U-Line mempunyai keuntungan di atas konfigurasi garis lurus. Untuk lebih cepat
ada jarak penglihatan yang besar dari pengoperasian dan komunikasi di antara operator
dalam barisan, yang keduanya merupakan kunci untuk meminimalkan jumlah dari kualitas
dan pengawasan yang berhubungan dengan kerusakan dalam lintasan.
Pada topik ini, dikembangkan formulasi program integer deterministic dari ULBP.
Dengan mencontohkan masalah dari jumlah stasiun yang sesuai dengan siklus waktu
khusus. Beberapa formula digunakan untuk memecahkan DTLBP oleh Geofrion (1967),
Thangavelo, dan Shetty (1971), serta Patterson dan Albacth (1975), untuk pengetahuan
yang lebih baik yang tidak dapat di lawan dengan persamaan formula dari literatur ULBP.

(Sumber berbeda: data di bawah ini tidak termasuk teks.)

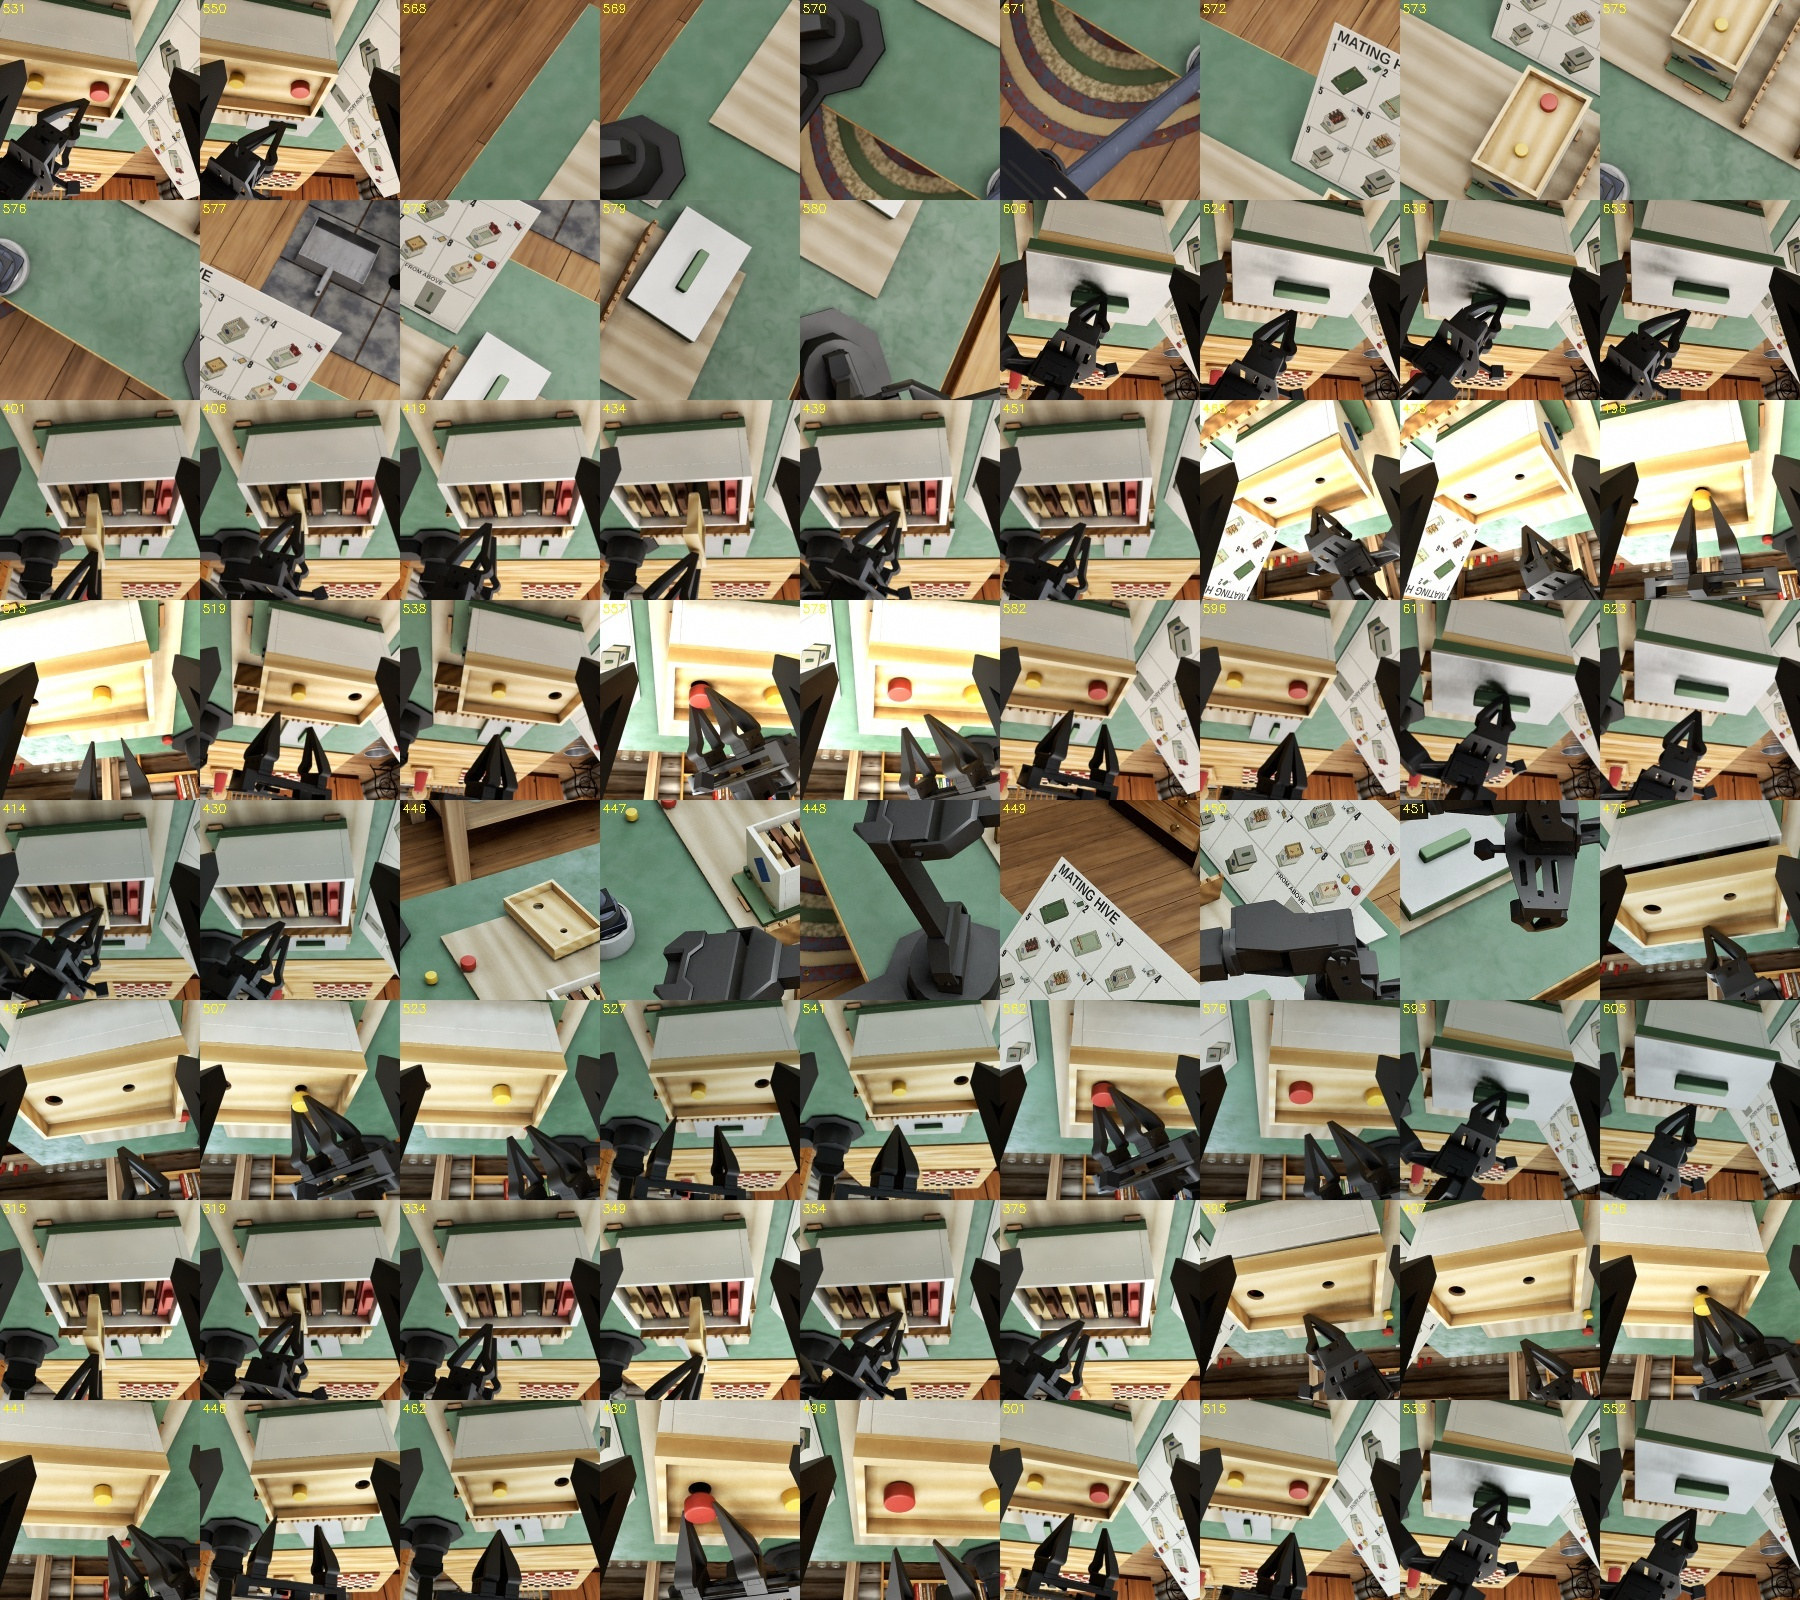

Selanjutnya seluruh formula ini menggunakan teknik penjumlahan murni untuk
memecahkan masalah. Dan masalah ini dipecahkan berdasarkan pendekatan teknik
Langarian. Teknik relaksasi Langarian telah digunakan dengan sukses untuk memecahkan
permasalahan yang beragam dari masalah komplikasi optimasi berlainan.